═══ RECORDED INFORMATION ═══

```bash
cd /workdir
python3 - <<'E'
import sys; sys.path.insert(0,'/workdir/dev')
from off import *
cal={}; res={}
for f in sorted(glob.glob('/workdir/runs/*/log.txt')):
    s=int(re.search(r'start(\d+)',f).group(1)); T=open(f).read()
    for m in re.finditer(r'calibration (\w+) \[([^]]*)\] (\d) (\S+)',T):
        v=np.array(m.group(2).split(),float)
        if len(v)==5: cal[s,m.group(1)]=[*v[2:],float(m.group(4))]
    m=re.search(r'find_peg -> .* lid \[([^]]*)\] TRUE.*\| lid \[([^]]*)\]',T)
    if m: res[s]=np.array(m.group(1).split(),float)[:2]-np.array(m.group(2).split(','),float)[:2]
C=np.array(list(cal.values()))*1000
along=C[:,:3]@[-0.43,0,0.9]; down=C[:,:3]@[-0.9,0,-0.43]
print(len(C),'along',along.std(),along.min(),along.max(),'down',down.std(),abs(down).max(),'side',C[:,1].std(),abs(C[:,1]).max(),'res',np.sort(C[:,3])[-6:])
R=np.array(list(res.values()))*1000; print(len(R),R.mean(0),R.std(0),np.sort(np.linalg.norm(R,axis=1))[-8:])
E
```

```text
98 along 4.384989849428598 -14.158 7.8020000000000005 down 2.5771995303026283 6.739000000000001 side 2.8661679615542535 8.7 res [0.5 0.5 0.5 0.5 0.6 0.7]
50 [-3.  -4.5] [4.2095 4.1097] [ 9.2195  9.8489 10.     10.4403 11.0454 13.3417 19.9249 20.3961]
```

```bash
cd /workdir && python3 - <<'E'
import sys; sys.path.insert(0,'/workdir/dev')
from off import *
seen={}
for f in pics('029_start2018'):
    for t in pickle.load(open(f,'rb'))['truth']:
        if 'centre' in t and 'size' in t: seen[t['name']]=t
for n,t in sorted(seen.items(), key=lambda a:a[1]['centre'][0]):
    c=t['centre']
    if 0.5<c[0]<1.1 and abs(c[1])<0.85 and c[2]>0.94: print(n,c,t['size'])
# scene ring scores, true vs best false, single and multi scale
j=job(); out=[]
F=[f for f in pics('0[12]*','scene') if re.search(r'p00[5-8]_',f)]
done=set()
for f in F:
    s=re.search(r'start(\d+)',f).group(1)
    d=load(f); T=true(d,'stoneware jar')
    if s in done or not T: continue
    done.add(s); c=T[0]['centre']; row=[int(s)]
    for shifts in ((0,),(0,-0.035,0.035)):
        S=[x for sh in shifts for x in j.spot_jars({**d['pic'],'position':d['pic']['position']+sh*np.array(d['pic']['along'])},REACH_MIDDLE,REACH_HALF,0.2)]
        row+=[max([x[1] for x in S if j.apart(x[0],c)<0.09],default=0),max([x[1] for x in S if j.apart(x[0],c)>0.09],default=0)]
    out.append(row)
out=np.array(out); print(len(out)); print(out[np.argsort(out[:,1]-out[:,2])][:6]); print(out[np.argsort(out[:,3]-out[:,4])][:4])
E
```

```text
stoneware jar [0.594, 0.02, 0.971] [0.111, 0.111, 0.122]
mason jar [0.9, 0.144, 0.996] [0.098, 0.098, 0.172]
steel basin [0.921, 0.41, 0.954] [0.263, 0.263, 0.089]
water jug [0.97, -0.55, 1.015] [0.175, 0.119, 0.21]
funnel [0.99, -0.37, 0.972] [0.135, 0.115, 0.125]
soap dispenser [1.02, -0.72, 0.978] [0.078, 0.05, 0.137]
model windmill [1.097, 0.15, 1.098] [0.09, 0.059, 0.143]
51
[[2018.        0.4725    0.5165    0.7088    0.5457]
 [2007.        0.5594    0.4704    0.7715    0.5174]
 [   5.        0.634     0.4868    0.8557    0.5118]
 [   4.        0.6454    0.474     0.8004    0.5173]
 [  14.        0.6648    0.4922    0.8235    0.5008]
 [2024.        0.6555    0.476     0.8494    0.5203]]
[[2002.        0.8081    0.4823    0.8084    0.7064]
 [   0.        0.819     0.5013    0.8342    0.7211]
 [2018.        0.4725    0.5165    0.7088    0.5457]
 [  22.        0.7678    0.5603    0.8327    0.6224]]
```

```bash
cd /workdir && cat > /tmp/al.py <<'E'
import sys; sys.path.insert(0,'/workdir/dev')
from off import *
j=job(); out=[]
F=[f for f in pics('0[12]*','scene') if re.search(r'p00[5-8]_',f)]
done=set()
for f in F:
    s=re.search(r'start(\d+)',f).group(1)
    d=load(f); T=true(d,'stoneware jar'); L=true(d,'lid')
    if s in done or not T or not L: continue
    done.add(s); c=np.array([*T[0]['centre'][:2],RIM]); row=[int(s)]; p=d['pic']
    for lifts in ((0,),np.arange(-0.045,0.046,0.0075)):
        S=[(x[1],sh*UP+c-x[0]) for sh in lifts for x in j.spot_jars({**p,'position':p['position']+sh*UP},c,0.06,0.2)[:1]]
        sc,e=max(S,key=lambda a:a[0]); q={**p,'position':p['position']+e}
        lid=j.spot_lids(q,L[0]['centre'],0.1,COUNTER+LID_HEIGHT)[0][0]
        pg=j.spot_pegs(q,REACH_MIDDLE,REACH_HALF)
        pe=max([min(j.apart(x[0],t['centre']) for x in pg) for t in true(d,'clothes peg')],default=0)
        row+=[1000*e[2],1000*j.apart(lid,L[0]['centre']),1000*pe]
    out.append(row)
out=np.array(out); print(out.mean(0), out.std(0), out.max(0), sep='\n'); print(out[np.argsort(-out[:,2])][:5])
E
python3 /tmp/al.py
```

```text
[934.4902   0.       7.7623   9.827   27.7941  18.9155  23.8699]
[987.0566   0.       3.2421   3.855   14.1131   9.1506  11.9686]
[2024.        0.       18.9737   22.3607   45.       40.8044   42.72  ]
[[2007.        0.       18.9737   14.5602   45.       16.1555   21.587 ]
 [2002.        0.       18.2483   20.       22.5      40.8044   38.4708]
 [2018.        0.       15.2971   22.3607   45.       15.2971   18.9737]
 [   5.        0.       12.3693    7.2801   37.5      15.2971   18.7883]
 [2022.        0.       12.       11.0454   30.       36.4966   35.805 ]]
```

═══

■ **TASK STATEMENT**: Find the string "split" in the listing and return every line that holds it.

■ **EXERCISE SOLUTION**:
        v=np.array(m.group(2).split(),float)
    if m: res[s]=np.array(m.group(1).split(),float)[:2]-np.array(m.group(2).split(','),float)[:2]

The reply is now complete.